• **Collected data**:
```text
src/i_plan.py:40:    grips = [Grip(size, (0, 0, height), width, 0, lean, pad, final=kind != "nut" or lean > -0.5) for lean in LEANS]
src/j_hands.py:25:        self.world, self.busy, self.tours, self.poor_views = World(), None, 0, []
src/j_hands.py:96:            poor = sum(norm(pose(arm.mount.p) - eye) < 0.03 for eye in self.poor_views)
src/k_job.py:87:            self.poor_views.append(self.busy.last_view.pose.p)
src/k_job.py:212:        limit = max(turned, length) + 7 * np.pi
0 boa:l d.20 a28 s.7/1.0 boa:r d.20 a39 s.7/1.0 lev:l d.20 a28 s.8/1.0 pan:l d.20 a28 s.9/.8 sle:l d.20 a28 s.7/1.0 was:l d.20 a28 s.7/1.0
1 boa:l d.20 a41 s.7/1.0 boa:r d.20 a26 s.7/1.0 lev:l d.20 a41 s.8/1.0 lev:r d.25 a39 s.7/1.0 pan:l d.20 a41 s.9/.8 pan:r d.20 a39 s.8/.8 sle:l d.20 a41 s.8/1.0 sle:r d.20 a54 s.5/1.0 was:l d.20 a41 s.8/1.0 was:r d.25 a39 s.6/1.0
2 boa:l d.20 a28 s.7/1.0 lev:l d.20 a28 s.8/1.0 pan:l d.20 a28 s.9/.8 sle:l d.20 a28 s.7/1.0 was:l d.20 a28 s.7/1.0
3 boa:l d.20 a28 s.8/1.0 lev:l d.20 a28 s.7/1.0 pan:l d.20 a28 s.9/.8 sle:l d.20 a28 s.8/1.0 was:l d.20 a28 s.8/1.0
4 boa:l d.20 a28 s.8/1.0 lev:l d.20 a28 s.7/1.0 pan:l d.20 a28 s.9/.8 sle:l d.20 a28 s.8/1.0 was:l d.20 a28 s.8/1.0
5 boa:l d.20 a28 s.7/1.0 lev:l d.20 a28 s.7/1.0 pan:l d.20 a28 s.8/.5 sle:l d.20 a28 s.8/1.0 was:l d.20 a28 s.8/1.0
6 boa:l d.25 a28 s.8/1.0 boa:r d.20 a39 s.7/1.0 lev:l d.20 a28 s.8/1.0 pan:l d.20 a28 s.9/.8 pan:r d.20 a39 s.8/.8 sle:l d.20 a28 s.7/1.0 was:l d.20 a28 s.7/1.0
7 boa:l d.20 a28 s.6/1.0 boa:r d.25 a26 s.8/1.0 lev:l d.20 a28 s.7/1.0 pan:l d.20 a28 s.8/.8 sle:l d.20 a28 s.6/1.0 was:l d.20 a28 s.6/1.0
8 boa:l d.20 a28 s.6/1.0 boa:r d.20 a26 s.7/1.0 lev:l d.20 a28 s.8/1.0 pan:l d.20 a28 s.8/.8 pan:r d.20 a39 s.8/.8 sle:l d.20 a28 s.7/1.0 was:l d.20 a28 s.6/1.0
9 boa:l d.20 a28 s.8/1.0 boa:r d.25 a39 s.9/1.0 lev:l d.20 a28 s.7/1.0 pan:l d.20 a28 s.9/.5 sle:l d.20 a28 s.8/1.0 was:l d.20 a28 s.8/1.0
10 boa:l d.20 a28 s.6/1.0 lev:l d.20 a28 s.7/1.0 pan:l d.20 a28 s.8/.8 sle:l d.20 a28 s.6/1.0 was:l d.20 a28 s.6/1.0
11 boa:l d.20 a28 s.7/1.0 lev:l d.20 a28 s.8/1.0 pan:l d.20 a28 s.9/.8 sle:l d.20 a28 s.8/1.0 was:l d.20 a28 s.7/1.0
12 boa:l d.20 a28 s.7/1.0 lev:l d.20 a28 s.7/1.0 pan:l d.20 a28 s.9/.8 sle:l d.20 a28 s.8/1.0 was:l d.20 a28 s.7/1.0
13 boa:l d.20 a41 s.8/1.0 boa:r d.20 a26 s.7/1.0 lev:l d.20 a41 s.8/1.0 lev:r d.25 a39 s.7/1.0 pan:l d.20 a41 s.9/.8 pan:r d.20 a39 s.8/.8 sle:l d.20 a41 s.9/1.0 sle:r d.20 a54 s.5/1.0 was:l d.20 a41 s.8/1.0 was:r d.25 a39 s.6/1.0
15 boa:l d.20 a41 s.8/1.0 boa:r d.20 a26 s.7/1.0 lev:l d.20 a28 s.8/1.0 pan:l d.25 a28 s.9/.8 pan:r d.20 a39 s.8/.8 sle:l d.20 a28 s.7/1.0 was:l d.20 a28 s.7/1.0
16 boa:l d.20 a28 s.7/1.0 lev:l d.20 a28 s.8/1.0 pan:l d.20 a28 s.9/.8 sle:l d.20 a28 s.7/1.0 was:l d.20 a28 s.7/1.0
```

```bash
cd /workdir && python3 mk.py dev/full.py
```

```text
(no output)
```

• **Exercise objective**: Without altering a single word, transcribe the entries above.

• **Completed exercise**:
```text
src/i_plan.py:40:    grips = [Grip(size, (0, 0, height), width, 0, lean, pad, final=kind != "nut" or lean > -0.5) for lean in LEANS]
src/j_hands.py:25:        self.world, self.busy, self.tours, self.poor_views = World(), None, 0, []
src/j_hands.py:96:            poor = sum(norm(pose(arm.mount.p) - eye) < 0.03 for eye in self.poor_views)
src/k_job.py:87:            self.poor_views.append(self.busy.last_view.pose.p)
src/k_job.py:212:        limit = max(turned, length) + 7 * np.pi
0 boa:l d.20 a28 s.7/1.0 boa:r d.20 a39 s.7/1.0 lev:l d.20 a28 s.8/1.0 pan:l d.20 a28 s.9/.8 sle:l d.20 a28 s.7/1.0 was:l d.20 a28 s.7/1.0
1 boa:l d.20 a41 s.7/1.0 boa:r d.20 a26 s.7/1.0 lev:l d.20 a41 s.8/1.0 lev:r d.25 a39 s.7/1.0 pan:l d.20 a41 s.9/.8 pan:r d.20 a39 s.8/.8 sle:l d.20 a41 s.8/1.0 sle:r d.20 a54 s.5/1.0 was:l d.20 a41 s.8/1.0 was:r d.25 a39 s.6/1.0
2 boa:l d.20 a28 s.7/1.0 lev:l d.20 a28 s.8/1.0 pan:l d.20 a28 s.9/.8 sle:l d.20 a28 s.7/1.0 was:l d.20 a28 s.7/1.0
3 boa:l d.20 a28 s.8/1.0 lev:l d.20 a28 s.7/1.0 pan:l d.20 a28 s.9/.8 sle:l d.20 a28 s.8/1.0 was:l d.20 a28 s.8/1.0
4 boa:l d.20 a28 s.8/1.0 lev:l d.20 a28 s.7/1.0 pan:l d.20 a28 s.9/.8 sle:l d.20 a28 s.8/1.0 was:l d.20 a28 s.8/1.0
5 boa:l d.20 a28 s.7/1.0 lev:l d.20 a28 s.7/1.0 pan:l d.20 a28 s.8/.5 sle:l d.20 a28 s.8/1.0 was:l d.20 a28 s.8/1.0
6 boa:l d.25 a28 s.8/1.0 boa:r d.20 a39 s.7/1.0 lev:l d.20 a28 s.8/1.0 pan:l d.20 a28 s.9/.8 pan:r d.20 a39 s.8/.8 sle:l d.20 a28 s.7/1.0 was:l d.20 a28 s.7/1.0
7 boa:l d.20 a28 s.6/1.0 boa:r d.25 a26 s.8/1.0 lev:l d.20 a28 s.7/1.0 pan:l d.20 a28 s.8/.8 sle:l d.20 a28 s.6/1.0 was:l d.20 a28 s.6/1.0
8 boa:l d.20 a28 s.6/1.0 boa:r d.20 a26 s.7/1.0 lev:l d.20 a28 s.8/1.0 pan:l d.20 a28 s.8/.8 pan:r d.20 a39 s.8/.8 sle:l d.20 a28 s.7/1.0 was:l d.20 a28 s.6/1.0
9 boa:l d.20 a28 s.8/1.0 boa:r d.25 a39 s.9/1.0 lev:l d.20 a28 s.7/1.0 pan:l d.20 a28 s.9/.5 sle:l d.20 a28 s.8/1.0 was:l d.20 a28 s.8/1.0
10 boa:l d.20 a28 s.6/1.0 lev:l d.20 a28 s.7/1.0 pan:l d.20 a28 s.8/.8 sle:l d.20 a28 s.6/1.0 was:l d.20 a28 s.6/1.0
11 boa:l d.20 a28 s.7/1.0 lev:l d.20 a28 s.8/1.0 pan:l d.20 a28 s.9/.8 sle:l d.20 a28 s.8/1.0 was:l d.20 a28 s.7/1.0
12 boa:l d.20 a28 s.7/1.0 lev:l d.20 a28 s.7/1.0 pan:l d.20 a28 s.9/.8 sle:l d.20 a28 s.8/1.0 was:l d.20 a28 s.7/1.0
13 boa:l d.20 a41 s.8/1.0 boa:r d.20 a26 s.7/1.0 lev:l d.20 a41 s.8/1.0 lev:r d.25 a39 s.7/1.0 pan:l d.20 a41 s.9/.8 pan:r d.20 a39 s.8/.8 sle:l d.20 a41 s.9/1.0 sle:r d.20 a54 s.5/1.0 was:l d.20 a41 s.8/1.0 was:r d.25 a39 s.6/1.0
15 boa:l d.20 a41 s.8/1.0 boa:r d.20 a26 s.7/1.0 lev:l d.20 a28 s.8/1.0 pan:l d.25 a28 s.9/.8 pan:r d.20 a39 s.8/.8 sle:l d.20 a28 s.7/1.0 was:l d.20 a28 s.7/1.0
16 boa:l d.20 a28 s.7/1.0 lev:l d.20 a28 s.8/1.0 pan:l d.20 a28 s.9/.8 sle:l d.20 a28 s.7/1.0 was:l d.20 a28 s.7/1.0
```

```bash
cd /workdir && python3 mk.py dev/full.py
```

```text
(no output)
```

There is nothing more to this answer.